Reyes-Silveyra Jorge, Mikler Armin R
Center for Computational Epidemiology and Response Analysis, University of North Texas, 1155 Union Circle 311277, Denton, 76203, TX, USA.
Department of Computer Science and Computer Engineering, Pacific Lutheran University, 1010 S 122nd St, Tacoma, 98447, WA, USA.
Theor Biol Med Model. 2016 Mar 5;13:10. doi: 10.1186/s12976-016-0033-6.
In recent epidemiological models, immunity is incorporated as a simplified value that determines the capacity of an individual to become infected or to transmit the disease. Moreover, the quality of the immune response determines the chances of infection and the length of time an individual is capable to infect others. We present a model that incorporates individuals' immune responses to, further, examine the role of the collective immune response of individuals in a population during an infectious outbreak.

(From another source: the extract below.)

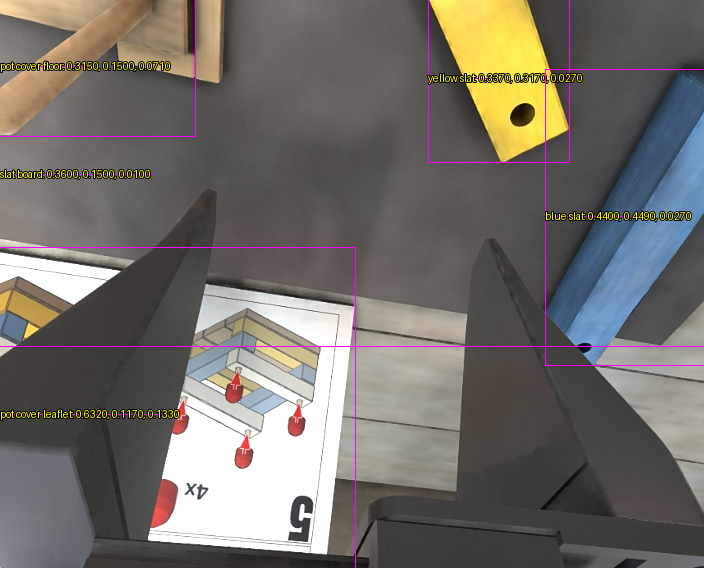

We constructed a contagion model that incorporates the collective immune response of individuals represented by the superposition of individual immune responses (PIR). Multiple probability distributions are used to represent the immunocompetence of different age groups, thereby modeling the concept of Population Immune Response (PIR). Multiple experiments were conducted in which the population is divided in different age groups for which each group has a unique immune response quality and thus a different length for its immune periods. Finally, we explored the effects of implementing different vaccination strategies in the population.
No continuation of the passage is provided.